Труднее всего пришлось Пантелею, когда Сашку посадили в тюрьму ещё по малолетке за ограбление. Во-первых, он был одним из немногих, кто носил Сашке передачки, а во-вторых, теперь все, кто считал Пантелея «шестёркой» мстили ему непонятно за что, точно мстят самому Сашке. Незаслуженное презрение Пантелей воспринимал как должное.
— Вот видишь, — горевал Сашка на свидании, — у меня фамилия Сажаев, вот и посадили-таки меня. Вот если б ты был судья, ты бы меня помиловал.
— Помиловал бы, — соглашался Пантелей, — потому что ты не злой.
— Скажешь, — давил из себя кривую ухмылку Сашка, но было видно, что ему от таких слов хочется плакать. — Ты это, если обижать будут, скажи им, что я тут не навсегда, выйду — бошки поотворачиваю. Мне уж сказали, что тебе за меня достаётся. Вот ведь крысы…
— Да ничего…
— Слушай, я тебя столько лет знаю, ты хоть раз на кого-нибудь обозлился?
— Не знаю…
— Да уж… В институт поступать будешь?
— Попробую. Отец говорит, мне на ветеринара надо учиться. Ягнят жалеть.
— Ну… это… он шутит так. Может, лучше на врача? Людей жалеть?
— Может. Я бы, наверное, хотел, но как мама скажет.

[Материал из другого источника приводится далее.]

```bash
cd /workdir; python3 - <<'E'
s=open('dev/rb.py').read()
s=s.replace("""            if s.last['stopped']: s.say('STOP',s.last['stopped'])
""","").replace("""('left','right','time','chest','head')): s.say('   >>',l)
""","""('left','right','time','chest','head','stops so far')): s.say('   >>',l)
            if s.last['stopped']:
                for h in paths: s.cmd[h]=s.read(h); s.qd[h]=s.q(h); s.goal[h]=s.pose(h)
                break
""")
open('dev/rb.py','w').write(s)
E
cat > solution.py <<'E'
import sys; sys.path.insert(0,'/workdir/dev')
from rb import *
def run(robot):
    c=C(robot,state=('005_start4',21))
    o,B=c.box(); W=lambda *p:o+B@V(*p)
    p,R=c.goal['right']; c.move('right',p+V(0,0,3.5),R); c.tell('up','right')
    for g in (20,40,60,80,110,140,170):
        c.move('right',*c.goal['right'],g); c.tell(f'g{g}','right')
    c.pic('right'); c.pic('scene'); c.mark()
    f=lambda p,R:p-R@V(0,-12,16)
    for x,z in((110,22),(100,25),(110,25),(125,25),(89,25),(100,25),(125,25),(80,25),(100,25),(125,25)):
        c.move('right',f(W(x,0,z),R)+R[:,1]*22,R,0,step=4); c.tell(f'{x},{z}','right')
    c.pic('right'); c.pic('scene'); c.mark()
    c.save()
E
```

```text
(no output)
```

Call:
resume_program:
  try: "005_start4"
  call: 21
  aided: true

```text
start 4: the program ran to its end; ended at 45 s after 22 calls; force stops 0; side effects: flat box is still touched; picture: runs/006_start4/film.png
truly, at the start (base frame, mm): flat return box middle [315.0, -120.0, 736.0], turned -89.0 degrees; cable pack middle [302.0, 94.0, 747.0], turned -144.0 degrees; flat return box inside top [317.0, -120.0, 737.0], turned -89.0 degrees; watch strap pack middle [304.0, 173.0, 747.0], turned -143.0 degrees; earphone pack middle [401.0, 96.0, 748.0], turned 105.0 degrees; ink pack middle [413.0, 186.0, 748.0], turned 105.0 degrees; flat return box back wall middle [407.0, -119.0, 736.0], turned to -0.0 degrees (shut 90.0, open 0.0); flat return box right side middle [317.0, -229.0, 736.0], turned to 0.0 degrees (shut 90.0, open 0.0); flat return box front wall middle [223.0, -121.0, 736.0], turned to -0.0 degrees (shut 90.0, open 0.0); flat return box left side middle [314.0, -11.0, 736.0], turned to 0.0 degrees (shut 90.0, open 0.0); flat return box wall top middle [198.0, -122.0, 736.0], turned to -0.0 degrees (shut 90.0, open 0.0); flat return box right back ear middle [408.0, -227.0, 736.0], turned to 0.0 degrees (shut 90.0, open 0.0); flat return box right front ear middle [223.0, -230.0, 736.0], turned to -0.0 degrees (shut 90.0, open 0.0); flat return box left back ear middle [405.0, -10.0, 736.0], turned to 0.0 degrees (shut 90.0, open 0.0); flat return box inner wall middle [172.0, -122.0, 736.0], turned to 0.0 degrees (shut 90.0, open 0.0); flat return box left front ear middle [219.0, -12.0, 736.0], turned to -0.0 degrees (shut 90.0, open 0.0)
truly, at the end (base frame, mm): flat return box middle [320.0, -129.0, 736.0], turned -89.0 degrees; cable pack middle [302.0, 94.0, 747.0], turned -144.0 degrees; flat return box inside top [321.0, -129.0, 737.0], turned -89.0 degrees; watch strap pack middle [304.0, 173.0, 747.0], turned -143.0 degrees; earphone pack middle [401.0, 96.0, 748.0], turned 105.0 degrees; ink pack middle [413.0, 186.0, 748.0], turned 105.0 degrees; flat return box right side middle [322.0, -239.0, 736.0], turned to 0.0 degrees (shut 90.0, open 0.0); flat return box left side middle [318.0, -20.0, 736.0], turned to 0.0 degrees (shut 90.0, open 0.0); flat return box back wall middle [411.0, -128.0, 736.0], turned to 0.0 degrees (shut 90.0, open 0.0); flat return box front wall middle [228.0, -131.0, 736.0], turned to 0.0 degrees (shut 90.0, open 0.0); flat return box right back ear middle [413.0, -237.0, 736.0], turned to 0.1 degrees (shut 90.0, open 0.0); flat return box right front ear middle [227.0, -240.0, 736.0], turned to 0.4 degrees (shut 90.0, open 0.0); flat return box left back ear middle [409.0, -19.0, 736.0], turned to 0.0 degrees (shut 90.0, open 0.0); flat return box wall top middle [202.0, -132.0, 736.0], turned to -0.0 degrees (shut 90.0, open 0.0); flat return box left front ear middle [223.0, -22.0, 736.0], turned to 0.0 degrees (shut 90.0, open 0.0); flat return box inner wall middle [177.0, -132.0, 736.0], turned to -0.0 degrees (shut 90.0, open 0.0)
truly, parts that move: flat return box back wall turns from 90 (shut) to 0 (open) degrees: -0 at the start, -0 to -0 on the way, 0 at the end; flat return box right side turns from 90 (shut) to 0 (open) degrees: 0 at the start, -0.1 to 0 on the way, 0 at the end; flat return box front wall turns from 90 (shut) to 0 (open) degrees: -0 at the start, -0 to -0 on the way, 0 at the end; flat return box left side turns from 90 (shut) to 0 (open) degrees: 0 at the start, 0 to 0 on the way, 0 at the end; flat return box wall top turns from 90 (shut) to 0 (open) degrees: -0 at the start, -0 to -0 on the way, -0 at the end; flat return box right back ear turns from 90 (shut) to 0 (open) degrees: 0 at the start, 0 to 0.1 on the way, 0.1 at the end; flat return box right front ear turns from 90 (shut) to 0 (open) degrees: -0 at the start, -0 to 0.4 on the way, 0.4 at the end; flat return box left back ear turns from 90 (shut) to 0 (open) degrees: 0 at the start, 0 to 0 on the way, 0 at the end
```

— Пантелей, тут самому надо решать. Ты отца с мамой, конечно, слушай, но тут точно самому надо решать. Баллов-то наберёшь?
— Наберу.
Учение Пантелею давалось легко. Прочитав вечером параграф, он мог утром выдать его почти дословно. Один раз глянув на формулу, он не только запоминал её, но и точно знал, где и как её применять. Плохие оценки он получал лишь за подсказки, в которых никому не мог отказать, или за то, что во время контрольной выполнял не свою, а чужую работу, а то и две-три. За это Пантелея в классе любили и не чурались его, как других отличников. Учителя же относились к нему осторожно, как к особо одарённому, но не совсем нормальному. Правда, ни под одну известную им категорию ненормальности Пантелей не подпадал. Зато они знали другое: когда некому мыть кабинет, дежурные сбежали, достаточно попросить Пантелея, и он вымоет так, что на следующий день надо будет снимать обувь на входе. Результаты ЕГЭ Пантелея перепроверяли раза три, потому как никто не верил, что он абсолютно по всем выбранным предметам наберёт высшие баллы. Потом директор вызвала родителей и о чём-то с ними долго беседовала. Пантелея в суть этого разговора не посвятили, а ему было, разумеется, всё равно. Правда, отец вдруг впервые посмотрел на него серьёзно и с интересом. Отец, который дослужился до высоких чинов в банке, особых надежд на сына, несмотря на его способности в учении, не возлагал, но директор сказала ему что-то такое, отчего он в одночасье поменял к нему своё отношение.